Developers familiar with GtkTreeView may wonder how this way of doing lists compares to the way they know. This section will try to outline the similarities and differences between the two.

This new approach tries to provide roughly the same functionality as the old approach but often uses a very different way to achieve these goals.

The main difference and one of the primary reasons for this new development is that items can be displayed using regular widgets and the separate cell renderer machinery is no longer necessary. This allows all benefits that widgets provide, such as complex layout, animations and CSS styling.

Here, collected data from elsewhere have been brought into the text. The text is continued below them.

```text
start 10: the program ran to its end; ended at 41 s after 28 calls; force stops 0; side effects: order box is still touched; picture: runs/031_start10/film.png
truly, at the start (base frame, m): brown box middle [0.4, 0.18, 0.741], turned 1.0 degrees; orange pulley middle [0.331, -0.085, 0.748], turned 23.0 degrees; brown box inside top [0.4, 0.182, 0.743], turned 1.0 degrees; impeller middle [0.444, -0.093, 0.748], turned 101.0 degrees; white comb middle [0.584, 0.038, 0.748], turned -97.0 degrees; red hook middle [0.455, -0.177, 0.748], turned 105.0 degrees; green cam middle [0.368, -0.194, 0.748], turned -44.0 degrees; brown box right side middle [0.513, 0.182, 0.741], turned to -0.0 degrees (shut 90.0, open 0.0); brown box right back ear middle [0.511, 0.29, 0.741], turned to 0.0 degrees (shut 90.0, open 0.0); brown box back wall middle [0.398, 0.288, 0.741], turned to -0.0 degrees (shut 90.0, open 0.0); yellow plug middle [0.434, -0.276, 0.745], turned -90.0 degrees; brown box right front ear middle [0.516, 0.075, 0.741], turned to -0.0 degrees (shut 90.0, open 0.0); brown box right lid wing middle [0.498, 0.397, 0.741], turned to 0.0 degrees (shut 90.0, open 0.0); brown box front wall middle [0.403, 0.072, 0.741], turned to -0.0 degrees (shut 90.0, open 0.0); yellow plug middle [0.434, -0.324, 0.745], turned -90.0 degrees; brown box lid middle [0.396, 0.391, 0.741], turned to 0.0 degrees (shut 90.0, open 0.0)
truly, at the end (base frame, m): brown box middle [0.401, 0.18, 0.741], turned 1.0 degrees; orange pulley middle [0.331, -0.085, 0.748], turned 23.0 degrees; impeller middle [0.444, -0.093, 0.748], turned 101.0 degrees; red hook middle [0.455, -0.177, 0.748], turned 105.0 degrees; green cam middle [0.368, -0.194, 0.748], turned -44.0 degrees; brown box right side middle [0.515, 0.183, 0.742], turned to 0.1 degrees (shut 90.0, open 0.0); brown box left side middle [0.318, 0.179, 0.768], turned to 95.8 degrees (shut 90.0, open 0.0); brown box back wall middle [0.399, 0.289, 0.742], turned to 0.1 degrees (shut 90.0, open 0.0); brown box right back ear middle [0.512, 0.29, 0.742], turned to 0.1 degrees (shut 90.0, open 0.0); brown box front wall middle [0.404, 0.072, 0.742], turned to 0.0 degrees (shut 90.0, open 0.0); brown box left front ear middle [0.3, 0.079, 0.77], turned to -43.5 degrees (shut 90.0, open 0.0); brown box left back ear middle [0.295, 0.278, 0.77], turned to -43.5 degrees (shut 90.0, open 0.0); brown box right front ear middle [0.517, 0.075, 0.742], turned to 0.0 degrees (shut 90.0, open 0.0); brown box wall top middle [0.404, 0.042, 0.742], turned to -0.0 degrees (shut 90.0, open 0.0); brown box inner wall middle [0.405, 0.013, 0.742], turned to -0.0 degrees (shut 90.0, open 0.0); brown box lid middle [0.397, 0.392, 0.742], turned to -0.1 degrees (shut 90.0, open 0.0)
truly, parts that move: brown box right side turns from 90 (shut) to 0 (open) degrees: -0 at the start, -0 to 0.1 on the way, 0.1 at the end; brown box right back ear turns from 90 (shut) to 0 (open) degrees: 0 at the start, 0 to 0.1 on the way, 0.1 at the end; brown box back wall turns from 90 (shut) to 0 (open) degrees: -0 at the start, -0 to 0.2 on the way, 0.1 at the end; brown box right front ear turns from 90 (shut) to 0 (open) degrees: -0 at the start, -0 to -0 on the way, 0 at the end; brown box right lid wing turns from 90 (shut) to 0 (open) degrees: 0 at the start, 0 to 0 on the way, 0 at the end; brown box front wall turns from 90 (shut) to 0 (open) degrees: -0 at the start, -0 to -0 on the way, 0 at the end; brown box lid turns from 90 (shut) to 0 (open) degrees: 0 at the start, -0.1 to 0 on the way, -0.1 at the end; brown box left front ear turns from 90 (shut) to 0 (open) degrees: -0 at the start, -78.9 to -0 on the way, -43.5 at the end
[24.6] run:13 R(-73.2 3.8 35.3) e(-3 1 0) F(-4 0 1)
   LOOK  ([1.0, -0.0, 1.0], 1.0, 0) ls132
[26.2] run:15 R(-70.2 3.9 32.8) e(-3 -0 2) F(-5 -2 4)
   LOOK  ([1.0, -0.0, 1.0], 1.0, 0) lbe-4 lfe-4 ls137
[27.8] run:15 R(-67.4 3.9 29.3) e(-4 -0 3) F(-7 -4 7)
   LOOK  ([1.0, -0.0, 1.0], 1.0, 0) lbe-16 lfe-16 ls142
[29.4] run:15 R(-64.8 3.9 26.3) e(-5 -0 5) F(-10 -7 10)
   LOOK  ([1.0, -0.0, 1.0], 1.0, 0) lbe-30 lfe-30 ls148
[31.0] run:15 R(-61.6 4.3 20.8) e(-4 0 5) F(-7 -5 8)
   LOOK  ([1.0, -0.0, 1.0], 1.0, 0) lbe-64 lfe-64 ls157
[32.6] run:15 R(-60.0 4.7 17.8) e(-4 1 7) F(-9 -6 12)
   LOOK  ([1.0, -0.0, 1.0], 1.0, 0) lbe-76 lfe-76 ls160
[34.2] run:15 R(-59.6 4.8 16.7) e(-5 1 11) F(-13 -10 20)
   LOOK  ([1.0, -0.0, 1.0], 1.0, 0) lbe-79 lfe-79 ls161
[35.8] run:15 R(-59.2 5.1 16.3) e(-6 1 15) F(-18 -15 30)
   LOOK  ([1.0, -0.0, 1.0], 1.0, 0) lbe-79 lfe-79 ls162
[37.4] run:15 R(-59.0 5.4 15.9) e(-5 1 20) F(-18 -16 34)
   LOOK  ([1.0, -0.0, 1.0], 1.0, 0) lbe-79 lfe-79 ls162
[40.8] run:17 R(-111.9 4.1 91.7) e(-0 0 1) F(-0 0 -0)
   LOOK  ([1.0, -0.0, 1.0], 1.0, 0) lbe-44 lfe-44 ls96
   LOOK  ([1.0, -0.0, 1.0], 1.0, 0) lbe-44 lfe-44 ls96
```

The other big difference is the massive change to the data model. GtkTreeModel was a rather complex interface for a tree data structure. GListModel is deliberately designed to be a very simple data structure for lists only. (See above) for how to still do trees with this new model.) Another big change is that the new model allows for bulk changes via the GListModel::items-changed signal while GtkTreeModel only allows a single item to change at once. The goal here is of course to encourage implementation of custom list models.

Another consequence of the new model is that it is now easily possible to refer to the contents of a row in the model directly by keeping the item, while GtkTreeRowReference was a very slow mechanism to achieve the same. And because the items are real objects, developers can make them emit change signals causing listitems and their children to update, which wasn’t possible with GtkTreeModel.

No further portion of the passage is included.